Publisher Peter Mayer has died at 82. “Everyone adored him,” a friend wrote to me.

I interviewed him briefly, by phone in 2002, for an article in the Times Literary Supplement (republished by  The Los Angeles Times Book Review), at the time Ardis Publishers was acquired by Overlook Press, the independent publisher that he founded with his father, Alfred Mayer, and ran for nearly fifty years. He was a charming and intelligent interviewee, but I didn’t know then he was a legend.

From Publishers Weekly: “Once one of the most charismatic publishers, known for his penchant for smoking wherever he was, Mayer had suffered a number of injuries and illnesses in recent years.

“Born in London and raised in New York, Mayer began his publishing career as an editorial assistant at Orion Press in 1961, then quickly moved to Avon Books, where, over the course of 14 years, he rose to the position of publisher. After serving as publisher of Pocket Books from 1976 to 1978, Pearson chose Mayer to run its troubled Penguin Books division. When he left in 1996, the company had become one of the world’s largest, and most profitable, publishers.”

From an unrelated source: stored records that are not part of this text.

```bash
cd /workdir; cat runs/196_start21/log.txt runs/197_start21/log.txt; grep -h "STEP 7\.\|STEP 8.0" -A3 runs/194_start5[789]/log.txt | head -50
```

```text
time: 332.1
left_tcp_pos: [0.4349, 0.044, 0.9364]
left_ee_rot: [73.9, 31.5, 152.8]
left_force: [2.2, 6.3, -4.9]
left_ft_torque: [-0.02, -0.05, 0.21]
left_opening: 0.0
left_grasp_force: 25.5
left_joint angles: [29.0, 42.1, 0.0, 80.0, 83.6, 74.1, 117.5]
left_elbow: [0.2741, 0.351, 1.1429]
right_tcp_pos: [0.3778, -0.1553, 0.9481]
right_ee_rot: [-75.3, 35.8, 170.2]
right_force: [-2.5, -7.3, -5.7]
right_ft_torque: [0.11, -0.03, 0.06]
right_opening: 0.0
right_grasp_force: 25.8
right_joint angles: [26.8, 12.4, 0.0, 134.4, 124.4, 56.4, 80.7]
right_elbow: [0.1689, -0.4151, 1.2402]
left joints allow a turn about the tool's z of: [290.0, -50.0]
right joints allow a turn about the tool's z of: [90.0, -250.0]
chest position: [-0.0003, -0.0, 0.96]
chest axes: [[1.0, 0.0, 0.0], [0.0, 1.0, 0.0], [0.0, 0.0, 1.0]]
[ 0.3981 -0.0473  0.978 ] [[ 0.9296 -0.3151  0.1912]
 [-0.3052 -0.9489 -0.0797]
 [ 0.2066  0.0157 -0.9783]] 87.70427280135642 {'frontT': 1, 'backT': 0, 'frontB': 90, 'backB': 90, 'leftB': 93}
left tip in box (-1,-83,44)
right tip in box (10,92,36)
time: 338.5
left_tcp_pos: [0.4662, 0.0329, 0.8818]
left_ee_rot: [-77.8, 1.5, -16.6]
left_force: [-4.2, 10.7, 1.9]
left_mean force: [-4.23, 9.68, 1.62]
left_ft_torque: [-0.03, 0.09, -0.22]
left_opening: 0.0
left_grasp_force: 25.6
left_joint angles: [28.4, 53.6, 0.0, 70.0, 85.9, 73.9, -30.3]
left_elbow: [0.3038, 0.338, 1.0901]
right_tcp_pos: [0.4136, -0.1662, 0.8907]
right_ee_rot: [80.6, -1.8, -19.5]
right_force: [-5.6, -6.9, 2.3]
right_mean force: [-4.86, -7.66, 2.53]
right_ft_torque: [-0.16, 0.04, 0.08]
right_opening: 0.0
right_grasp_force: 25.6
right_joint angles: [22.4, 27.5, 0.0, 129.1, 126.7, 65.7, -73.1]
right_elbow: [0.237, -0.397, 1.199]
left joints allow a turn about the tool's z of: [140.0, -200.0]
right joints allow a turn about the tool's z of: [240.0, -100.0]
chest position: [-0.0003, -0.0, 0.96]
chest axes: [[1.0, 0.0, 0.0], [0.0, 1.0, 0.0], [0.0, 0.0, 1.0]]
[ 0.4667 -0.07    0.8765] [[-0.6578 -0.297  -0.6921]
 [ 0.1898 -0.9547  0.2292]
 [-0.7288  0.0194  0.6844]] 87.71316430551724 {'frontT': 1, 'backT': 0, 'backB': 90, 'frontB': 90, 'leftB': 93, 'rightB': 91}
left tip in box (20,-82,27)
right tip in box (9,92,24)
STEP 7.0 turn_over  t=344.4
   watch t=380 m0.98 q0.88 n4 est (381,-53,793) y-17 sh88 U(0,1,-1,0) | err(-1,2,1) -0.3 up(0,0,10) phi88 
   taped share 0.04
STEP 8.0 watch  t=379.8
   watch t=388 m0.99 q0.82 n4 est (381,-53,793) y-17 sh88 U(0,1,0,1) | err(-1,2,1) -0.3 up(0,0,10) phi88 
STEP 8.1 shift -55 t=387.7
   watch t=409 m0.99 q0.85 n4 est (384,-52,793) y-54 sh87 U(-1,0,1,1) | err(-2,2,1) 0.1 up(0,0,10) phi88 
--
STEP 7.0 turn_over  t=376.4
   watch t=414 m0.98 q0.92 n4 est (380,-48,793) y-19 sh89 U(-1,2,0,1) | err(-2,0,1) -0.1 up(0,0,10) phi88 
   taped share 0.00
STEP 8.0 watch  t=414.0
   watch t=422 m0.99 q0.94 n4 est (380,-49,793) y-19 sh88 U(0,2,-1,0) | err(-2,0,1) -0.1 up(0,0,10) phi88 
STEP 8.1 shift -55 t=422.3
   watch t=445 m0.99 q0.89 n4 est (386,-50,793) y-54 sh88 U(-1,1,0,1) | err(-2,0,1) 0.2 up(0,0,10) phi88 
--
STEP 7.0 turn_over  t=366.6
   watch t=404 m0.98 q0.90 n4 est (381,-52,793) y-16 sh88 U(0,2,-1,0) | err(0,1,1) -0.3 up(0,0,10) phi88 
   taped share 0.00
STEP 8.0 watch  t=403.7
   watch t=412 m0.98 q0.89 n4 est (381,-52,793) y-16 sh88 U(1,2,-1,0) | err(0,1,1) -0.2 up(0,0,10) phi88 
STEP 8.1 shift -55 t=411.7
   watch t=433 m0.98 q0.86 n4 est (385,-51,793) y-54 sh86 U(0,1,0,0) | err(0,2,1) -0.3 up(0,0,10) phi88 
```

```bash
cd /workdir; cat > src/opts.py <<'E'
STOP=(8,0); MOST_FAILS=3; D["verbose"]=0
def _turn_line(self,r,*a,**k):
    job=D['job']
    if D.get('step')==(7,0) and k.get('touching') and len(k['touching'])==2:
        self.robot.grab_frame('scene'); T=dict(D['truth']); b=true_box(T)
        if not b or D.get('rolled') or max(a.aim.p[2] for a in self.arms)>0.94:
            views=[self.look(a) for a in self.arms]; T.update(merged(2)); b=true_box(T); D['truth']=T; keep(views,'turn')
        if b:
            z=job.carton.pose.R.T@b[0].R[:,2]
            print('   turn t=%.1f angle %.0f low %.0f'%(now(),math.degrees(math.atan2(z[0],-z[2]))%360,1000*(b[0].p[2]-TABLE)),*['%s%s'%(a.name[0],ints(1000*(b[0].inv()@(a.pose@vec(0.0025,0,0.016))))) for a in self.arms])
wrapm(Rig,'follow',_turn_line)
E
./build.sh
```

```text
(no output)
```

Praising a life “at full tilt”

Steve Wasserman now heads Berkeley’s Heyday Books, but back in 2002, he was my editor at The Los Angeles Times Book Review. He also knew the publisher well. Apparently everybody did. “Peter Mayer lived at full tilt,” he wrote. “I adored him. As generous with his smokes as he was with his advice, he always had time for me, was always encouraging, and was a deep well of marvelous stories. He was a bridge spanning the past and my own present. And somehow he was one of the most handsome men even into old age I ever met. As gracious as he was wise.”

Andy Ross, now a literary agent but then proprietor of Cody Books in Berkeley, has a special reason to remember Mayer. “I’m thinking good thoughts for Peter and his family,” he told me. “When I first became a bookseller in the 1970s, Peter was considered the enfant terrible of book publishing. It was a pretty stodgy business back then. Peter broke the mold when he became head of Pocket Books. He was young. He wore jeans. He was brilliant and charismatic. Every woman I knew had a crush on him.”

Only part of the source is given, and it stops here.